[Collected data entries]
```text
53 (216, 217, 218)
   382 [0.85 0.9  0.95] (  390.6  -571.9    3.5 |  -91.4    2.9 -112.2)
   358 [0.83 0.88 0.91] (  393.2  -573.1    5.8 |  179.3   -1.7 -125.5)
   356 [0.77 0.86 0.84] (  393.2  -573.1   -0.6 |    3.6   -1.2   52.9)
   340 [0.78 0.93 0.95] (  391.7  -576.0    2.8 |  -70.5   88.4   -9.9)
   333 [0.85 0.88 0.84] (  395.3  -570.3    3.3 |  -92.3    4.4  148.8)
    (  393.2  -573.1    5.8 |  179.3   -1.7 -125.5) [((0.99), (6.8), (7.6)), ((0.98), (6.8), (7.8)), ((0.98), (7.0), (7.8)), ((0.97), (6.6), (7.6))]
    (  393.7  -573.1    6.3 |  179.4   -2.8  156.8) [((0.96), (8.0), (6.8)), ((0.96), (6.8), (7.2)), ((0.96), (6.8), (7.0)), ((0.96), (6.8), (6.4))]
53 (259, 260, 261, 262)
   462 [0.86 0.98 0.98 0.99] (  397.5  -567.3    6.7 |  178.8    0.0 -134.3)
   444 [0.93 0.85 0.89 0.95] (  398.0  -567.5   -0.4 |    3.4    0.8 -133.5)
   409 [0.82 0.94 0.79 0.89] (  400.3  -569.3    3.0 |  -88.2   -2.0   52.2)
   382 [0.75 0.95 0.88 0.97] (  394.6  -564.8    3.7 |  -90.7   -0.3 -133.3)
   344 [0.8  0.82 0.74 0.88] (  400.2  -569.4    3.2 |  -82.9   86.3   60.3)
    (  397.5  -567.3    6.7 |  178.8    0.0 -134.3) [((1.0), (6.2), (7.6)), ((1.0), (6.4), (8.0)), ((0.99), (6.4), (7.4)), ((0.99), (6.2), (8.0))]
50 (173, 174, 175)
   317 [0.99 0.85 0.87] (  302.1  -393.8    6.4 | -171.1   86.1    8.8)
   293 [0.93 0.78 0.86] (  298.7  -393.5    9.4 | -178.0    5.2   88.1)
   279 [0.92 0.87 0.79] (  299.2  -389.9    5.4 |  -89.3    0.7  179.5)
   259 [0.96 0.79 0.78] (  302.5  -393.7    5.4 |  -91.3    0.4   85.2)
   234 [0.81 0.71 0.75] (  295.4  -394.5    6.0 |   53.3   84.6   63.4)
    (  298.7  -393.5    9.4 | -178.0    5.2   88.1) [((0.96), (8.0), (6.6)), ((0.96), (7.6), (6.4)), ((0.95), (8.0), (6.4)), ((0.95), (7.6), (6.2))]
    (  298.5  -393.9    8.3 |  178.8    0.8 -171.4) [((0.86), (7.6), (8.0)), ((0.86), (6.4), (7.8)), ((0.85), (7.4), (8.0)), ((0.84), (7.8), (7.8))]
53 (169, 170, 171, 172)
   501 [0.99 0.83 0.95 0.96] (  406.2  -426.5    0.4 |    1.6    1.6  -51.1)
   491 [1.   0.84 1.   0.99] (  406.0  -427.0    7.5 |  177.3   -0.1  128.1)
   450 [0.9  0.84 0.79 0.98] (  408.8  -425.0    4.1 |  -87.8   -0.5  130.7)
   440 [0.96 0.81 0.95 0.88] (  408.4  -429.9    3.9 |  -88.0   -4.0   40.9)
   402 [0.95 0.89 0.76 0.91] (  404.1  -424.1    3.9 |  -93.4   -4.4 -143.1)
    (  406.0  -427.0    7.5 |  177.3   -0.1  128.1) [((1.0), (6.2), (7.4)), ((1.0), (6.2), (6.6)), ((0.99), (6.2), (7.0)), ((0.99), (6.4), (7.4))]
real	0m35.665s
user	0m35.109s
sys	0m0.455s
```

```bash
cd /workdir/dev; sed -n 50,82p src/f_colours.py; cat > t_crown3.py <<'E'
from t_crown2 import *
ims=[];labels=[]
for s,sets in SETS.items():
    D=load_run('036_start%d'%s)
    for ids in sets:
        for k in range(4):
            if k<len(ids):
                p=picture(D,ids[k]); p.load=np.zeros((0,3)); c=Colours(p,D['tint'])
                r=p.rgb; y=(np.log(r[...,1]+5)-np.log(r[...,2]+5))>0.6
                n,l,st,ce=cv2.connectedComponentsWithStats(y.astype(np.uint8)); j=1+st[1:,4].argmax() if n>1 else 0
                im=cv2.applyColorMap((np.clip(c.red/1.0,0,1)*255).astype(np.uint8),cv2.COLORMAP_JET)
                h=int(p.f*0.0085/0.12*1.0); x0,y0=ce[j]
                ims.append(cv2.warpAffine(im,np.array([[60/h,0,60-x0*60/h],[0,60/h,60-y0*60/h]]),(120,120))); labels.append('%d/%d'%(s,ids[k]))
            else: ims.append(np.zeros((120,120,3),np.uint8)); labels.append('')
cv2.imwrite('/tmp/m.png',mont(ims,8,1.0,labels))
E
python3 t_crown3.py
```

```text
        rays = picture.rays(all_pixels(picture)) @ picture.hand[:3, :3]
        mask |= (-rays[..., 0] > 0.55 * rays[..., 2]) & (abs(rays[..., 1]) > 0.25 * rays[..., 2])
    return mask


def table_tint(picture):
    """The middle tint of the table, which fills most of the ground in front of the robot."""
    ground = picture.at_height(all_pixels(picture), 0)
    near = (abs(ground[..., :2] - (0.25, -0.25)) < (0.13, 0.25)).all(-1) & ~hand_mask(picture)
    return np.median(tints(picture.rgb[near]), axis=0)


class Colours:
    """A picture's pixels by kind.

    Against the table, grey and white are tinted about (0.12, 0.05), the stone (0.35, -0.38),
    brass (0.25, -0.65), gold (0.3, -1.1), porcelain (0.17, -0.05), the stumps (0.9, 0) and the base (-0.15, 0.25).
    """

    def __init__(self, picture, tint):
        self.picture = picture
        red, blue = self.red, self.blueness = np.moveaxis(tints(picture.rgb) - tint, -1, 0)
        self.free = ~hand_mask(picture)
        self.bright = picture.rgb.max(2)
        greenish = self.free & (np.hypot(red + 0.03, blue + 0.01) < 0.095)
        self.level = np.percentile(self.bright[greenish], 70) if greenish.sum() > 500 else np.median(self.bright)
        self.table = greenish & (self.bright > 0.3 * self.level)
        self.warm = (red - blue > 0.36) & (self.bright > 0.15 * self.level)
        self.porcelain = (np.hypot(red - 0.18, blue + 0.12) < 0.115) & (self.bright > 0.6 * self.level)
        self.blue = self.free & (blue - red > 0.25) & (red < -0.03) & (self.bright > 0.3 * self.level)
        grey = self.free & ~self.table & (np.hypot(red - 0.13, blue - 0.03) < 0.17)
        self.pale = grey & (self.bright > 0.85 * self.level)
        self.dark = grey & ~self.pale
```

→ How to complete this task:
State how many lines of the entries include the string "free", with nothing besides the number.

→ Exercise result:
4